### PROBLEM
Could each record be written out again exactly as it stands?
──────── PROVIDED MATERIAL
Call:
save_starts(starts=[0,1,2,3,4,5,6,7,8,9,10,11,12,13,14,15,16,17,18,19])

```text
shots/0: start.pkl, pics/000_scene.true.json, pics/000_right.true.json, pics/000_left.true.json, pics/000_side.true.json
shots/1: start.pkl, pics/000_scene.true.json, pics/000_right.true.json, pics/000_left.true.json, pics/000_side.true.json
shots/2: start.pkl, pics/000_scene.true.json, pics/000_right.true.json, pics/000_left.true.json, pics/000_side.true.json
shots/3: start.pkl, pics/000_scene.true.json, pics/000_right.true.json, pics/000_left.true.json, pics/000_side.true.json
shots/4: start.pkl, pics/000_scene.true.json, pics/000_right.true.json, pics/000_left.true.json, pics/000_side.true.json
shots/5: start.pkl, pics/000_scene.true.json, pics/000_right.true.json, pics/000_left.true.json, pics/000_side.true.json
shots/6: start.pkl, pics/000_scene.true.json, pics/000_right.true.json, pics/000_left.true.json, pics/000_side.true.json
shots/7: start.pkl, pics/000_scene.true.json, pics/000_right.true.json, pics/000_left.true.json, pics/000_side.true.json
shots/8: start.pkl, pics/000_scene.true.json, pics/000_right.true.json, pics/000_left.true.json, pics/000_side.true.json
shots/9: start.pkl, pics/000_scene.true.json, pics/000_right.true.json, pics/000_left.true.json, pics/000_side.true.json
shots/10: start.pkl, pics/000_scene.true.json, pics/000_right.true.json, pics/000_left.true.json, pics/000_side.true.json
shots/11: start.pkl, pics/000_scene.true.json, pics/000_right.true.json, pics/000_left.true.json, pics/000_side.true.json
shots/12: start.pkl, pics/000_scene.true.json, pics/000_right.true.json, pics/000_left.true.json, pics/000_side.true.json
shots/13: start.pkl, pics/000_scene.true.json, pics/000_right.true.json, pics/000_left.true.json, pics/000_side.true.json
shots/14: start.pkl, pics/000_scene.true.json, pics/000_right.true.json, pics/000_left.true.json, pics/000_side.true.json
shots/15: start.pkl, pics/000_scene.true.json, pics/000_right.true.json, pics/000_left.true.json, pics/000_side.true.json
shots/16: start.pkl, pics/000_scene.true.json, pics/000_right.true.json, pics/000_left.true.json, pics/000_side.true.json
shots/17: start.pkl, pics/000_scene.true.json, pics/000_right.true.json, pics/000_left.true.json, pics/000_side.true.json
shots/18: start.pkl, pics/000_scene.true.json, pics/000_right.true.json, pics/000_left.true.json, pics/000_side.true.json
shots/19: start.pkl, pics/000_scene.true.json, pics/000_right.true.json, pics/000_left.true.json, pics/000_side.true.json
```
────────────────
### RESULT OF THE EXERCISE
Call:
save_starts(starts=[0,1,2,3,4,5,6,7,8,9,10,11,12,13,14,15,16,17,18,19])

```text
shots/0: start.pkl, pics/000_scene.true.json, pics/000_right.true.json, pics/000_left.true.json, pics/000_side.true.json
shots/1: start.pkl, pics/000_scene.true.json, pics/000_right.true.json, pics/000_left.true.json, pics/000_side.true.json
shots/2: start.pkl, pics/000_scene.true.json, pics/000_right.true.json, pics/000_left.true.json, pics/000_side.true.json
shots/3: start.pkl, pics/000_scene.true.json, pics/000_right.true.json, pics/000_left.true.json, pics/000_side.true.json
shots/4: start.pkl, pics/000_scene.true.json, pics/000_right.true.json, pics/000_left.true.json, pics/000_side.true.json
shots/5: start.pkl, pics/000_scene.true.json, pics/000_right.true.json, pics/000_left.true.json, pics/000_side.true.json
shots/6: start.pkl, pics/000_scene.true.json, pics/000_right.true.json, pics/000_left.true.json, pics/000_side.true.json
shots/7: start.pkl, pics/000_scene.true.json, pics/000_right.true.json, pics/000_left.true.json, pics/000_side.true.json
shots/8: start.pkl, pics/000_scene.true.json, pics/000_right.true.json, pics/000_left.true.json, pics/000_side.true.json
shots/9: start.pkl, pics/000_scene.true.json, pics/000_right.true.json, pics/000_left.true.json, pics/000_side.true.json
shots/10: start.pkl, pics/000_scene.true.json, pics/000_right.true.json, pics/000_left.true.json, pics/000_side.true.json
shots/11: start.pkl, pics/000_scene.true.json, pics/000_right.true.json, pics/000_left.true.json, pics/000_side.true.json
shots/12: start.pkl, pics/000_scene.true.json, pics/000_right.true.json, pics/000_left.true.json, pics/000_side.true.json
shots/13: start.pkl, pics/000_scene.true.json, pics/000_right.true.json, pics/000_left.true.json, pics/000_side.true.json
shots/14: start.pkl, pics/000_scene.true.json, pics/000_right.true.json, pics/000_left.true.json, pics/000_side.true.json
shots/15: start.pkl, pics/000_scene.true.json, pics/000_right.true.json, pics/000_left.true.json, pics/000_side.true.json
shots/16: start.pkl, pics/000_scene.true.json, pics/000_right.true.json, pics/000_left.true.json, pics/000_side.true.json
shots/17: start.pkl, pics/000_scene.true.json, pics/000_right.true.json, pics/000_left.true.json, pics/000_side.true.json
shots/18: start.pkl, pics/000_scene.true.json, pics/000_right.true.json, pics/000_left.true.json, pics/000_side.true.json
shots/19: start.pkl, pics/000_scene.true.json, pics/000_right.true.json, pics/000_left.true.json, pics/000_side.true.json
```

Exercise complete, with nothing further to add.